El regreso a las farsas electorales en las que se puede votar pero no hay derecho de elegir —de las cuales el somocismo fue gran maestro y el orteguismo resultó alumno aventajado—, plantea la necesidad de que la política democrática nicaragüense sea sometida a una evaluación crítica, con vistas a regenerarla mediante la recuperación de sus valores fundamentales.
El orteguismo ha excluido de la participación en las elecciones a la principal fuerza política de oposición, la única que podría darle la batalla electoral, inclusive derrotarlo en el caso de que los comicios fuesen competitivos y transparentes. De esa manera se ha cerrado la posibilidad de cambiar el gobierno por medio de elecciones, las que han sido rediseñadas para que Daniel Ortega se perpetúe en el poder y lo herede a alguien de su propia familia o de su mismo partido. O sea que la democracia republicana ha desaparecido de Nicaragua.
Al decir democracia republicana nos referimos a la auténtica democracia, que es necesario diferenciarla de otros regímenes que se hacen llamar “democracia popular”, “democracia del poder ciudadano”, “democracia directa”, etc., pero no son realmente democráticos sino autoritarios, dictatoriales, inclusive totalitarios.
La democracia republicana es aquel sistema de gobierno en el cual se respetan las libertades individuales, donde la ley es igual para todos, donde nadie por muy poderoso que sea está por encima de los demás y el ejercicio del poder es sometido a estrictos controles públicos. Donde los gobernantes rinden cuentas a los ciudadanos y el gobierno se renueva periódicamente mediante elecciones limpias y competitivas. El único sistema en el que la persona humana puede desarrollar y aprovechar sus capacidades creativas.
Obviamente, ese modelo de democracia es absolutamente opuesto al sistema político autoritario que impera actualmente en Nicaragua y para establecerlo habría que derrotar y erradicar al régimen orteguista.

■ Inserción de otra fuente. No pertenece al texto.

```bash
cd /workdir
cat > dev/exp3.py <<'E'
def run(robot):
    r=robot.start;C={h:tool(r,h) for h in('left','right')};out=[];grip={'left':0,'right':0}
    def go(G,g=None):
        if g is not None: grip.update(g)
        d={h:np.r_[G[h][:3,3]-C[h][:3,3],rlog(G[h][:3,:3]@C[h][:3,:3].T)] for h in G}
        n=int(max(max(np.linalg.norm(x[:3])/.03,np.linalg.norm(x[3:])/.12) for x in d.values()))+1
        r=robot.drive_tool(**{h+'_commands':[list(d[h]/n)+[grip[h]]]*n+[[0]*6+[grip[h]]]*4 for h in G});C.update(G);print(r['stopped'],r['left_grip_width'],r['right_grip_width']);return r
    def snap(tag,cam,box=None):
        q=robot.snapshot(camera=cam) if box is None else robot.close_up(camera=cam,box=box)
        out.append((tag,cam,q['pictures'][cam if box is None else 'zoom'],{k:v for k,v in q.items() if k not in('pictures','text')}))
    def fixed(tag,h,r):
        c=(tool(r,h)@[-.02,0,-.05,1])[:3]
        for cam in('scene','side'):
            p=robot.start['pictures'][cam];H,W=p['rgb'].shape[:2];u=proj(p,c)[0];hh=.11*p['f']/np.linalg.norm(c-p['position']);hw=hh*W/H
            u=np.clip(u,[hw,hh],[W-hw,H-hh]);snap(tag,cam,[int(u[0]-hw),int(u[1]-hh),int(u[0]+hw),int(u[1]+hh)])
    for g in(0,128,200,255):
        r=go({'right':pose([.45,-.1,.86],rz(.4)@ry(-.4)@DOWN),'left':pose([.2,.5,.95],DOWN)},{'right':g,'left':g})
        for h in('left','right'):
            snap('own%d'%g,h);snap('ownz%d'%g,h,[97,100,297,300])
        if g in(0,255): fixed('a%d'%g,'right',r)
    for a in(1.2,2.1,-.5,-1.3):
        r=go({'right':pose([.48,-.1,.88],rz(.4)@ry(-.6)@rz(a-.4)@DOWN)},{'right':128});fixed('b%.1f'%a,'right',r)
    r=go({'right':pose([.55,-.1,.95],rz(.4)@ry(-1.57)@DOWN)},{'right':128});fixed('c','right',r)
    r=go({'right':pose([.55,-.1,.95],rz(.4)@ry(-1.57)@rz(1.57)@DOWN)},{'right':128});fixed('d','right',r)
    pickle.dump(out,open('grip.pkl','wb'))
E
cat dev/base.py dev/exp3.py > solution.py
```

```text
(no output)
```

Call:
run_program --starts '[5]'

El sistema democrático republicano se intentó construir en Nicaragua en los años de la democracia precaria, de 1990 a 2006. Sin embargo, la debilidad de la cultura política nacional y la fortaleza de los remanentes del viejo régimen autoritario –sandinista y somocista a la vez, que fueron derrotados pero no sepultados—, hicieron fracasar el proyecto democrático cuando Daniel Ortega recuperó el poder y el país volvió a ser sometido a una dictadura.
La clase política democrática de Nicaragua tiene mucha culpa de esa regresión y ahora debe autocriticarse, reconocer los graves errores cometidos y comprometerse a superarlos, a no volver a confiar en caudillos o aventureros políticos corruptos que se hacen pasar por demócratas, pero no lo son.
Es posible renovar la política democrática y regenerarla éticamente. Todo es querer hacerlo. Los métodos de organización y los estilos de dirección, los liderazgos individuales, la relación con los ciudadanos, la vinculación de los objetivos políticos institucionales con los problemas y aspiraciones materiales de la gente, todo eso tiene que ser replanteado pues de lo contrario la dictadura orteguista podrá perdurar tanto como la china y la cubana.
El debate está abierto y no hay que ponerle limitaciones. Al menos en la oposición tiene que haber libertad y practicarse la democracia, ya que en la sociedad y el Estado esto es, por ahora, prácticamente imposible.